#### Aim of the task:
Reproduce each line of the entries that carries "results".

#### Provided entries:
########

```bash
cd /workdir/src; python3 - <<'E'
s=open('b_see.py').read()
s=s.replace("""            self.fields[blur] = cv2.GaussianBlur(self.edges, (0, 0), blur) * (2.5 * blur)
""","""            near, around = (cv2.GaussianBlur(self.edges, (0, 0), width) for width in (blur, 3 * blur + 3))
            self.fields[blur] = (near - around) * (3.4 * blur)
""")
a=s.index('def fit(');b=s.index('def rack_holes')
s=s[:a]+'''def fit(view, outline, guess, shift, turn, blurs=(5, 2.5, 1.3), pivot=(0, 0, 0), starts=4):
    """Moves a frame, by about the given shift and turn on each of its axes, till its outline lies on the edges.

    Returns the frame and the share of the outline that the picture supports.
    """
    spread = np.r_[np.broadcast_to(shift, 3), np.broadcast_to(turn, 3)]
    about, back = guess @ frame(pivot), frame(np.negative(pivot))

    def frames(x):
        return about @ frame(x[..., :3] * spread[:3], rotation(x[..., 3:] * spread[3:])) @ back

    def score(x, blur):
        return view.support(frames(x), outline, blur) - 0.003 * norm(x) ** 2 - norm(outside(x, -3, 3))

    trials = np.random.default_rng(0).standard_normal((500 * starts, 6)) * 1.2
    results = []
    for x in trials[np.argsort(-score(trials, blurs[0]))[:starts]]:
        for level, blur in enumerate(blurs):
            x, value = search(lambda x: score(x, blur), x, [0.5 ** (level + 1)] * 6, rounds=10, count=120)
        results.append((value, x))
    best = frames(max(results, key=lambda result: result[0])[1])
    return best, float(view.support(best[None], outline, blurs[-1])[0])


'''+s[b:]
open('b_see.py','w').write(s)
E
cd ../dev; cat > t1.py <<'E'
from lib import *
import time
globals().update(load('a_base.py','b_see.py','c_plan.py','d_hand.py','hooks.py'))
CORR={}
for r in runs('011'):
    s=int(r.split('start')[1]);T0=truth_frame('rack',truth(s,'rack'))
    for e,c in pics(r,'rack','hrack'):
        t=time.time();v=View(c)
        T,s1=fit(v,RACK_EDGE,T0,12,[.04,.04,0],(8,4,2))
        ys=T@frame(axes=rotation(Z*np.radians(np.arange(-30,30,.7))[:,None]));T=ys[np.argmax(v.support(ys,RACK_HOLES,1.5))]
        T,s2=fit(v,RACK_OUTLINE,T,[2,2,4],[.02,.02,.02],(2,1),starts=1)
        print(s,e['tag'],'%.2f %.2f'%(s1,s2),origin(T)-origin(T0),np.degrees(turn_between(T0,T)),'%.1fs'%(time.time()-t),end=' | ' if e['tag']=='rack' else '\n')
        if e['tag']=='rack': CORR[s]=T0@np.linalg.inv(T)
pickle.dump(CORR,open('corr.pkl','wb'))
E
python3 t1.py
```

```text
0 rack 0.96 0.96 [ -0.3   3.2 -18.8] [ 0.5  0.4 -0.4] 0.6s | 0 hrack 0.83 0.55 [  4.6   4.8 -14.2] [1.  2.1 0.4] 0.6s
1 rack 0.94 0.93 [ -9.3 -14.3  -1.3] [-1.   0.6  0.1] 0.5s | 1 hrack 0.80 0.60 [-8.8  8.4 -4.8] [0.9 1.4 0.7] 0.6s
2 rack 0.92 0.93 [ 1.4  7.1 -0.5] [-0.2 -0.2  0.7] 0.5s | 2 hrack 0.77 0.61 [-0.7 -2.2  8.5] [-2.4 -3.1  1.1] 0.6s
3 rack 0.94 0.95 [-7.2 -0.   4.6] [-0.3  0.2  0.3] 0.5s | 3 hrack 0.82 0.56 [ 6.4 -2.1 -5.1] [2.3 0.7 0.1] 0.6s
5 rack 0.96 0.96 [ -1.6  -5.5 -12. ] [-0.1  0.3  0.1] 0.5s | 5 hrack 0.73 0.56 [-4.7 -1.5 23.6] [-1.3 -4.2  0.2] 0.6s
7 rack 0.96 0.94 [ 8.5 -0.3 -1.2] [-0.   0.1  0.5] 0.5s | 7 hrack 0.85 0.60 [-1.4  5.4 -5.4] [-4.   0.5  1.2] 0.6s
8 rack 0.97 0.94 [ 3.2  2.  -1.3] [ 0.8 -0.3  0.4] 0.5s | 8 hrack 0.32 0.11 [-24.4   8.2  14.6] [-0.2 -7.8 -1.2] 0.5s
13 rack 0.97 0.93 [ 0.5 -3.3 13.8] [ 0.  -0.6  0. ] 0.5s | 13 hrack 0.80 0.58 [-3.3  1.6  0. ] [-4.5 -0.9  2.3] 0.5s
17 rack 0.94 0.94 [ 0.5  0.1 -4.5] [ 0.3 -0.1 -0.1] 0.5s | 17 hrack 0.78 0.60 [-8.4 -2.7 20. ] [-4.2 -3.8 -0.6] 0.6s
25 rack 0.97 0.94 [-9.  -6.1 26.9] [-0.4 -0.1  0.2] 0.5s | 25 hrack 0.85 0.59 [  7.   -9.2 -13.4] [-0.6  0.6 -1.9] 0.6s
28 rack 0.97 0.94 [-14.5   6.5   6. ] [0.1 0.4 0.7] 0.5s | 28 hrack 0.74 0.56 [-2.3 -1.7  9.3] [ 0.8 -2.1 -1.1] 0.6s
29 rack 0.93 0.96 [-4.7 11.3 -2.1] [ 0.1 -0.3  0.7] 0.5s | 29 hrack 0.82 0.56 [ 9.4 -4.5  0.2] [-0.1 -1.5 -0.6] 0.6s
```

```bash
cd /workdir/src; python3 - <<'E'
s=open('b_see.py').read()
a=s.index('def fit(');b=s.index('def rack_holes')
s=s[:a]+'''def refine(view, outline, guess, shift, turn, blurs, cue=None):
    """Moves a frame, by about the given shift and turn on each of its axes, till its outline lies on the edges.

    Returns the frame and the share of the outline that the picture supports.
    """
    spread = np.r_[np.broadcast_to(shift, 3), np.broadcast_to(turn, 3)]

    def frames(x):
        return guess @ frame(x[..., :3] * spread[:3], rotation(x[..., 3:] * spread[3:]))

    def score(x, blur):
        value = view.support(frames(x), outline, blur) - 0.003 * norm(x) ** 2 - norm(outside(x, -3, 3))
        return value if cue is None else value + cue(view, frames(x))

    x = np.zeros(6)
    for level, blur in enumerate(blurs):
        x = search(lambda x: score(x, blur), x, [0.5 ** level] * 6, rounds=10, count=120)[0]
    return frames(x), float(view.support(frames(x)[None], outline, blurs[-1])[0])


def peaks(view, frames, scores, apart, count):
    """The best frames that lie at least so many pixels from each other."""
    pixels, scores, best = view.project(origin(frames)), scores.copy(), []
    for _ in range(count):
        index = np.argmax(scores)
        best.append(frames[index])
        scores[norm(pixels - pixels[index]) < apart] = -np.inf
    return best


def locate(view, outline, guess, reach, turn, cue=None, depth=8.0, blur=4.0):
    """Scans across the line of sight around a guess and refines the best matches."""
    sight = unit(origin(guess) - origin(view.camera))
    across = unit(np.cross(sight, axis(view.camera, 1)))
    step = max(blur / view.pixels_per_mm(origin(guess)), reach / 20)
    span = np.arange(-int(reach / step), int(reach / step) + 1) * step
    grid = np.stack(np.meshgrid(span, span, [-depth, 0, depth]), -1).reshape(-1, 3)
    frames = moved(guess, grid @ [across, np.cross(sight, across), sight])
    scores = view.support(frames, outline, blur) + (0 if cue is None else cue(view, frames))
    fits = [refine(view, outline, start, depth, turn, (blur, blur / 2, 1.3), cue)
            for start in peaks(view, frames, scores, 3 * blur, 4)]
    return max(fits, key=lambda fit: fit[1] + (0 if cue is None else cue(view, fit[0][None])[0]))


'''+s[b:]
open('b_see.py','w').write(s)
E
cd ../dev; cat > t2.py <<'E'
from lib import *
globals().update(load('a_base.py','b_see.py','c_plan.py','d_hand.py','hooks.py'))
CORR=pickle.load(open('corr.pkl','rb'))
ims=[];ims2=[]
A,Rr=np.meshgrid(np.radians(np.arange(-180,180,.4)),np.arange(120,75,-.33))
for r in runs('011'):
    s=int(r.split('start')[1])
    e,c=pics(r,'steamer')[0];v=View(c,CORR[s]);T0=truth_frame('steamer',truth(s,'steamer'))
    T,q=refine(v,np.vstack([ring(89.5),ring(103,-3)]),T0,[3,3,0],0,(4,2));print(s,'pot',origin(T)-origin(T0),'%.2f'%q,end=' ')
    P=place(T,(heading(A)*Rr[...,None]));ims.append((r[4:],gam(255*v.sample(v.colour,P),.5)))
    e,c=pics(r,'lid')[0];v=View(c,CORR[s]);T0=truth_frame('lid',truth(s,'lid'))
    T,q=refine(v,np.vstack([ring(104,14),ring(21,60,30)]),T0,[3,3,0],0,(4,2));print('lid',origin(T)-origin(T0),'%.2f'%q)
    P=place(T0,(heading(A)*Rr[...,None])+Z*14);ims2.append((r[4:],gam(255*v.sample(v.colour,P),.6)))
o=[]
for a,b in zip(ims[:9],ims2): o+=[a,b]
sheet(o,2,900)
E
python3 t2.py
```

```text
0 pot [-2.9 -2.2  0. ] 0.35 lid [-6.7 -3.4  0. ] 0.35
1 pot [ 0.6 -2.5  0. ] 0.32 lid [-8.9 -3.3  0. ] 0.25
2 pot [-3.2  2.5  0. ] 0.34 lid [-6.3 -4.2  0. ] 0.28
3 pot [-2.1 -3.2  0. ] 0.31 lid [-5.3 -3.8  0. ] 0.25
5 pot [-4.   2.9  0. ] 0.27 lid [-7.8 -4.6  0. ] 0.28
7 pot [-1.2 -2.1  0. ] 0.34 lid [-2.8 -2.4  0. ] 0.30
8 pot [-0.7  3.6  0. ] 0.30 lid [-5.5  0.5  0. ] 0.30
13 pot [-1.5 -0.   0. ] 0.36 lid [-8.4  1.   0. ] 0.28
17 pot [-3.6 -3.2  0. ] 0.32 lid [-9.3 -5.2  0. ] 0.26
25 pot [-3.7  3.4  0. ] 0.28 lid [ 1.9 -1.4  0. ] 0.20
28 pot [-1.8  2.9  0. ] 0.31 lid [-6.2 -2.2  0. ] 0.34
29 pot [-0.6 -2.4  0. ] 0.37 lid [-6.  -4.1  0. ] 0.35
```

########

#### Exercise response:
    results = []
        results.append((value, x))
    best = frames(max(results, key=lambda result: result[0])[1])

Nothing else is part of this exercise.